What might your class do to imagine a one kilometre length?


MARTIN GARDNER

FAMOUS PEOPLE in MATHEMATICS
MARTIN GARDNER
Martin Gardner was born on 21 October 1914. He was a famous American recreational maths writer with over 60 books on maths puzzles. His most famous article in Scientific American was on trihexaflexagons. These were discovered by Arthur Stone in 1939, during WW2, when his new American paper would not fit in his English binder so he cut off the ends of the paper and began folding them into different shapes. A trihexaflexagon has 3 hexagonal faces, 1of which is always hidden. Just magical. It is made from ten equilateral triangles folded from a strip of paper. It can be flipped inside out and revealing just a front and back face each time. Gardner was a legend in 20th century recreational mathematics and helped make people all over the world become interested in solving maths puzzles. You can read more about him at http://www.martin-gardner.org


FAMOUS MATHEMATICIANS & SCIENTISTS – Caroline Herschel

The German astronomer Caroline Herschel was born on 16 March 1750. Caroline discovered 8 comets and was the 1st woman to receive a Gold Medal from the Royal Astronomical Society (1828). The King of Prussia presented her with a Gold Medal for Science on her 96th birthday in 1846. She was only only 1.3 m tall, a good singer, and started out as just a hobbyist with her brother William, but, using high quality telescopes, they discovered more than 2400 astronomical objects over 20 years. She recorded all her discoveries and improved star maps. She also became the first woman to be paid for her work in astronomy. Her pension in 1787 was £50 a year, and it was the first money that Caroline had ever earned in her own right. What a woman!

NUMBER – WHOLE NUMBER -Huge numbers

Talking about real-life examples of gigantic numbers will help your students develop better place value concepts. Our Base 10 counting system operates with 10x, 100x, 1000 x and many more multiples of 10.
Today 1 866 134 284 978 MWh of solar energy reached earth. A megawatt hour is equivalent to 1 million watts of electricity being used for an hour. A megawatt hour (MWh) is equal to 1000 kilowatt hours.
A kilowatt-hour is a measure of the total use of electrical energy over a time period and is equivalent to 1000 watts of power (a kilowatt) being used continuously for 1 hour. A kilowatt is 1000 watts so 1 megawatt is 1 million watts of power.
A gigawatt is 1 billion watts of power meaning almost 2000 gigawatts of solar power reached earth today.
How strange that we don’t focus on solar energy collection more than we do. The world’s largest solar plant opened in China this month – the Huanghe Hydropower Development in China’s remote Qinghai province. Your students might like to research this project and discover lots more about huge numbers in our world.

MEASUREMENT – TIME – Telling the time using an analog clock

Telling time is an important part of primary mathematics. But teaching these concepts should be part of your daily routines, not a separate topic to teach every now and then for a week or two in the year. Our suggested weekly timetables reinforce this idea.

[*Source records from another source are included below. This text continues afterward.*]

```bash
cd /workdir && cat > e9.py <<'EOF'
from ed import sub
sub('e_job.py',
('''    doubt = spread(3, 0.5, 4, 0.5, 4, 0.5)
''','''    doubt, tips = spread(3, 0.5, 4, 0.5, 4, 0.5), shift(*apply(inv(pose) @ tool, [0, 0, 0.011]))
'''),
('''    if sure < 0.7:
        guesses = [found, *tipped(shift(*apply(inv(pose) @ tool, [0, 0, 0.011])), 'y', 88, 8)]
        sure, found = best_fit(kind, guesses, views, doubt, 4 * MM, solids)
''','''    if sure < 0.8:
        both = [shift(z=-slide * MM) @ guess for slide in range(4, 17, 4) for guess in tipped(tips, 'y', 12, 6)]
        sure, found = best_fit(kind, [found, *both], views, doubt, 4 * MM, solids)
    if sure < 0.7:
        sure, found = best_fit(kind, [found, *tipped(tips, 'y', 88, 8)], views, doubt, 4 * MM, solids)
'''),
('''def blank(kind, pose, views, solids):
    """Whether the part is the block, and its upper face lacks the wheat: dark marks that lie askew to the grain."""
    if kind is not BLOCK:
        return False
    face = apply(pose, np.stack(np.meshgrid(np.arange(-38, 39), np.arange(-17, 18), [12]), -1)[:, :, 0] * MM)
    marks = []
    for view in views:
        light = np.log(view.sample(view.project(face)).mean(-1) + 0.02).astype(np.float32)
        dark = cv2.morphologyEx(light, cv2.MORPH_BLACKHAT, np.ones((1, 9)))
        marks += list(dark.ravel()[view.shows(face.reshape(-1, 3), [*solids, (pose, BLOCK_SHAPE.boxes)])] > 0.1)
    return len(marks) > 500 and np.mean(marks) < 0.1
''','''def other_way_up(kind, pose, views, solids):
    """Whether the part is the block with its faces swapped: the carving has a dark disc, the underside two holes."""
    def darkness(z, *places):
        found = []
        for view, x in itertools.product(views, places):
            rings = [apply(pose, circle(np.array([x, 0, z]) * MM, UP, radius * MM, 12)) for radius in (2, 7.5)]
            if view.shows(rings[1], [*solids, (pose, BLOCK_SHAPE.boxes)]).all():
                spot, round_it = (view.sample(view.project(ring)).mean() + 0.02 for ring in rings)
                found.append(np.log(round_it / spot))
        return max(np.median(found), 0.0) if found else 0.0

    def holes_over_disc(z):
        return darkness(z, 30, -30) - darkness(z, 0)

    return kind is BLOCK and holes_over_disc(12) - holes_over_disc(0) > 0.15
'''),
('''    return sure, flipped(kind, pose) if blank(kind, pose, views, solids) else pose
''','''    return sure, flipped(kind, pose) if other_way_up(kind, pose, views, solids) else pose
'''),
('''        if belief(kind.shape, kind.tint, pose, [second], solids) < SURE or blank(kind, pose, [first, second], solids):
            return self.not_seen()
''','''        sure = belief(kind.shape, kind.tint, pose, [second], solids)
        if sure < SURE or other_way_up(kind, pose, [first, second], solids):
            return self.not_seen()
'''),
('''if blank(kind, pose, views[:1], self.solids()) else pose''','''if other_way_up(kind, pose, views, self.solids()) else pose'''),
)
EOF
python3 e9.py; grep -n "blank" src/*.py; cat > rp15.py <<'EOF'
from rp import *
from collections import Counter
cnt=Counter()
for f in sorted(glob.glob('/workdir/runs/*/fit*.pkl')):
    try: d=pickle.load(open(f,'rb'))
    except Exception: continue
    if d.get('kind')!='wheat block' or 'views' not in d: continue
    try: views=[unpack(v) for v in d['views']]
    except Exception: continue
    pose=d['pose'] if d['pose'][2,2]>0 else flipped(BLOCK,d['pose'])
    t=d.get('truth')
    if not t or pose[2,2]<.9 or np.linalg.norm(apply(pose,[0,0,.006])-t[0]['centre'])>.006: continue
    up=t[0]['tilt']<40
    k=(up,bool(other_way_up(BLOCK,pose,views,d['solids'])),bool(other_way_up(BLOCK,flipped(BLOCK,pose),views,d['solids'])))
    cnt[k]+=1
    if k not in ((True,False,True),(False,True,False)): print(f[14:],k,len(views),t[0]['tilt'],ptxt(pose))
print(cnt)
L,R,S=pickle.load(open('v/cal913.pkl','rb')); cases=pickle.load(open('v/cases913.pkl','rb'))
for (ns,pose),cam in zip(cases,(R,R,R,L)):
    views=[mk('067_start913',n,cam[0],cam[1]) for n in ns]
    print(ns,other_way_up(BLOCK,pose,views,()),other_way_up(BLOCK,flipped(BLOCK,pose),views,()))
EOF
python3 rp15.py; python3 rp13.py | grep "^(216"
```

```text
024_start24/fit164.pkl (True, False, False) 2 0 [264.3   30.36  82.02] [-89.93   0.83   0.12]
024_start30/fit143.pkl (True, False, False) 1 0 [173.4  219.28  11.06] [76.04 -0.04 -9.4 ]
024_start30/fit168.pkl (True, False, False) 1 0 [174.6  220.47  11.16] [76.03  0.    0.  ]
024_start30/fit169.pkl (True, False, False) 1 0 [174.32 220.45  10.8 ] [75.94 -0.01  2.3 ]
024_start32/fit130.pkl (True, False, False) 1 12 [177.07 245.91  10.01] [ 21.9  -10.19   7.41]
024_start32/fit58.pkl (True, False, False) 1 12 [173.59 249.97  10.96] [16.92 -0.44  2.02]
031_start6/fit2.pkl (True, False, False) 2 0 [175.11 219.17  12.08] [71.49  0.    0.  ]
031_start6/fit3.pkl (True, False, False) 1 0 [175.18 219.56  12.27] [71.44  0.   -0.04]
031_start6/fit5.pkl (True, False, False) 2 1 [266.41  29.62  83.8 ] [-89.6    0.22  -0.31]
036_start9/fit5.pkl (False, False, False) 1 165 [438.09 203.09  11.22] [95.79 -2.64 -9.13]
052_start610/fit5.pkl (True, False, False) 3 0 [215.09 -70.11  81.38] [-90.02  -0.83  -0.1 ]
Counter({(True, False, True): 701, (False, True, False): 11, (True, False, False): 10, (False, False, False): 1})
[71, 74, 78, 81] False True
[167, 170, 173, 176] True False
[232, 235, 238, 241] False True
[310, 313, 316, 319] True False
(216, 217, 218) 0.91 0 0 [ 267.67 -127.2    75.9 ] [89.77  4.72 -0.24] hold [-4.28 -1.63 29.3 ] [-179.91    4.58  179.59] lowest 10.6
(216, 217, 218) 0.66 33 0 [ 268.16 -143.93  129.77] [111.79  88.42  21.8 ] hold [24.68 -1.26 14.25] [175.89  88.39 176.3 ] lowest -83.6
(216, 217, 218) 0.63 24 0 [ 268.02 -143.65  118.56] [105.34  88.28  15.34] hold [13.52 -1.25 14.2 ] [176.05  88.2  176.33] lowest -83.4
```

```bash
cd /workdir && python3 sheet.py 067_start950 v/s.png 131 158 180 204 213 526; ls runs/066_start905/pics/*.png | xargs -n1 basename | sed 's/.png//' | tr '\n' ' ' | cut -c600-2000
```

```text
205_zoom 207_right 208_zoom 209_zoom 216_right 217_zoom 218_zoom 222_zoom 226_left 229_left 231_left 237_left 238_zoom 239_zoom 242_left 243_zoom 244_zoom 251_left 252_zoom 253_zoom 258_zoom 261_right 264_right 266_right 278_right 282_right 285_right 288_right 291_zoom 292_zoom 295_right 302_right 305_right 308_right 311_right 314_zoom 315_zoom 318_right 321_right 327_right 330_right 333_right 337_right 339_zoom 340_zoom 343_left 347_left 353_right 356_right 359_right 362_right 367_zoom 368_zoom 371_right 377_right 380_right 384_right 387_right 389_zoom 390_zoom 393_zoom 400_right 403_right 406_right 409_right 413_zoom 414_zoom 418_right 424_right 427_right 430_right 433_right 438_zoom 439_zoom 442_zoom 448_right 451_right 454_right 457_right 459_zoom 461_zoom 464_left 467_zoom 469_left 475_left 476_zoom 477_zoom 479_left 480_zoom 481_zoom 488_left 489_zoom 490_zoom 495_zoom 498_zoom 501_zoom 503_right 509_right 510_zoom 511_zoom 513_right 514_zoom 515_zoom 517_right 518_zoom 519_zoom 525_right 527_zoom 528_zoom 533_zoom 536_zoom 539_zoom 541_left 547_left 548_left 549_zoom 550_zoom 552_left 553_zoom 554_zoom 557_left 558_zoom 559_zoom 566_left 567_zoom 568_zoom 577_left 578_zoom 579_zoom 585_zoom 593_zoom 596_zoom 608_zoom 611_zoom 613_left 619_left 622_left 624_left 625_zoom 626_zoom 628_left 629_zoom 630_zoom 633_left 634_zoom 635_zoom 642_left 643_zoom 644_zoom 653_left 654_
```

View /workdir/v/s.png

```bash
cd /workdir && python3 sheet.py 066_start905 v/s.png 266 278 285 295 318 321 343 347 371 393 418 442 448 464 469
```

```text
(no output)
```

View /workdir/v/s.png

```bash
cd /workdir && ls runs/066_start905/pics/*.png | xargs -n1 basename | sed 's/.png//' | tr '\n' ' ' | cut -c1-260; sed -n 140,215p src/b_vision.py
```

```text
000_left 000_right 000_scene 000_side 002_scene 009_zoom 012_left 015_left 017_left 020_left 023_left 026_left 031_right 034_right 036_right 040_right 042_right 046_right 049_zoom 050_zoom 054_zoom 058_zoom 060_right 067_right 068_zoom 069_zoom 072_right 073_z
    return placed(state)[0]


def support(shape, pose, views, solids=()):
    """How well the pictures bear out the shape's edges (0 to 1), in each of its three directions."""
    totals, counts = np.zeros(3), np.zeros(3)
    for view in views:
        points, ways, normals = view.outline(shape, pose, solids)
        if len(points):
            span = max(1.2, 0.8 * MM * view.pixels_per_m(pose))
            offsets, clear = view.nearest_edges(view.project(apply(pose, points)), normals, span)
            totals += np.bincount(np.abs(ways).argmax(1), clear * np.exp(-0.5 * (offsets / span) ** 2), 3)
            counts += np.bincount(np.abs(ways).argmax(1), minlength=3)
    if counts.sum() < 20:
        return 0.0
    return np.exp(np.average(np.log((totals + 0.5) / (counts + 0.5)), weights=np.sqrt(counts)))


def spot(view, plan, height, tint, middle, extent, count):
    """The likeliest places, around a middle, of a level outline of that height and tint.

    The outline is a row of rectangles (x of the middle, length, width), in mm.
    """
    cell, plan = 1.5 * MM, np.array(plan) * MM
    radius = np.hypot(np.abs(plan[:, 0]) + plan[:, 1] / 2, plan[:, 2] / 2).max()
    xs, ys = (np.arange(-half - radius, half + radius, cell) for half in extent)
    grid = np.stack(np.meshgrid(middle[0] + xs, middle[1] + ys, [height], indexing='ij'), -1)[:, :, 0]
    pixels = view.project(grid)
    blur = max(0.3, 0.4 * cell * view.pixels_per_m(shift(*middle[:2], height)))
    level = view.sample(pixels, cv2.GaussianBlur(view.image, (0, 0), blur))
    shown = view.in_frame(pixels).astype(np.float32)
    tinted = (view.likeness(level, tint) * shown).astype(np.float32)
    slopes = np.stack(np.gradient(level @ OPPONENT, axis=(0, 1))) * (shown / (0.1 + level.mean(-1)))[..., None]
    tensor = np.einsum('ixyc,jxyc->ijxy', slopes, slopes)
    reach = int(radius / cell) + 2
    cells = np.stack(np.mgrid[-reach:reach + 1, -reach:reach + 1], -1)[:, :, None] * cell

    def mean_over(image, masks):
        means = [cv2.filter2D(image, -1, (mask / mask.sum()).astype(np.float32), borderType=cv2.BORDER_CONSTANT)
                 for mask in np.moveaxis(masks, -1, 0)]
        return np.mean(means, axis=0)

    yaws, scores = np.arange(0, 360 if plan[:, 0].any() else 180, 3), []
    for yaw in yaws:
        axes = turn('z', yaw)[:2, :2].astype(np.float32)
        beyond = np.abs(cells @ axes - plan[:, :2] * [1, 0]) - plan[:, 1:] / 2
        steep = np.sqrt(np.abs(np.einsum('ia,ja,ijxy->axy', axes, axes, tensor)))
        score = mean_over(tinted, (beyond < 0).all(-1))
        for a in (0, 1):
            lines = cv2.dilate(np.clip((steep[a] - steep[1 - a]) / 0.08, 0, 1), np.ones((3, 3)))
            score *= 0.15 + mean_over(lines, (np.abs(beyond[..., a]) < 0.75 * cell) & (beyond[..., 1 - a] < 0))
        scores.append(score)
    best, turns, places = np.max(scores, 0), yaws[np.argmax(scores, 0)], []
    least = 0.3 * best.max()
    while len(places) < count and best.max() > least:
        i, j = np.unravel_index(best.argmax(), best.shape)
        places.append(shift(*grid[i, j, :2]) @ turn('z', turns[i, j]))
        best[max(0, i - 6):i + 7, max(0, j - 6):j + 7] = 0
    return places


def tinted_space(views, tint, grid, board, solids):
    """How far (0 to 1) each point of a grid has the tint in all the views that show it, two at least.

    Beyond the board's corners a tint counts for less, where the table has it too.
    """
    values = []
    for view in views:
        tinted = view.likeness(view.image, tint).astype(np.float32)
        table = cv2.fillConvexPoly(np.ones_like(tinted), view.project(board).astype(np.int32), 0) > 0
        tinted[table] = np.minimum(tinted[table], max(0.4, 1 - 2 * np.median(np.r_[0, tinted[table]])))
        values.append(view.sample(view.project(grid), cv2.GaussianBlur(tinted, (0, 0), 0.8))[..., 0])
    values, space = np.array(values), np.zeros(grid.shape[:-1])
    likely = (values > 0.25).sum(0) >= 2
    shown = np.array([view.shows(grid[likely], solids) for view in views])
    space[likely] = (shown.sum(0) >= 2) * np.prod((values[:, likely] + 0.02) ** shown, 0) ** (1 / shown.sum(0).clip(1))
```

It is the angle of the hands moving around that lets your brain see what time is represented on an analog clock. The crazy thing is that you don’t even need to show the numbers, just the hands and small regular marks on the circumference. The continuous movement of the hands in a circle shows time passing. To be honest you can tell the time even without these circumference marks. You could just have a blank circle and the hour, minute and second hands. We don’t need our students to draw the angle of the hands in a worksheet or class test. Even real-life watchmakers and clock technicians don’t have this skill. The mechanics of how the hands interact is all done by a machine, a wristwatch, a mantel clock or a large clock in a shopping centre. What we need to develop are the skills of reading information into the position of the hands, being able to tell the time. Clock time is a complex interplay of hours, minutes and seconds.

To help your students better understand the position of the hands, we highly recommend you use our Numberless clocks activity as a regular mental warm up. We also have small versions of this activity for small group use.

Remember also to check out our Time Photographs and Time Graphics.


MONEY – COINS and NOTES

People say that coins and notes are going to disappear. There is too much doubt now about how safe it is to handle money in a post COVID-19 world.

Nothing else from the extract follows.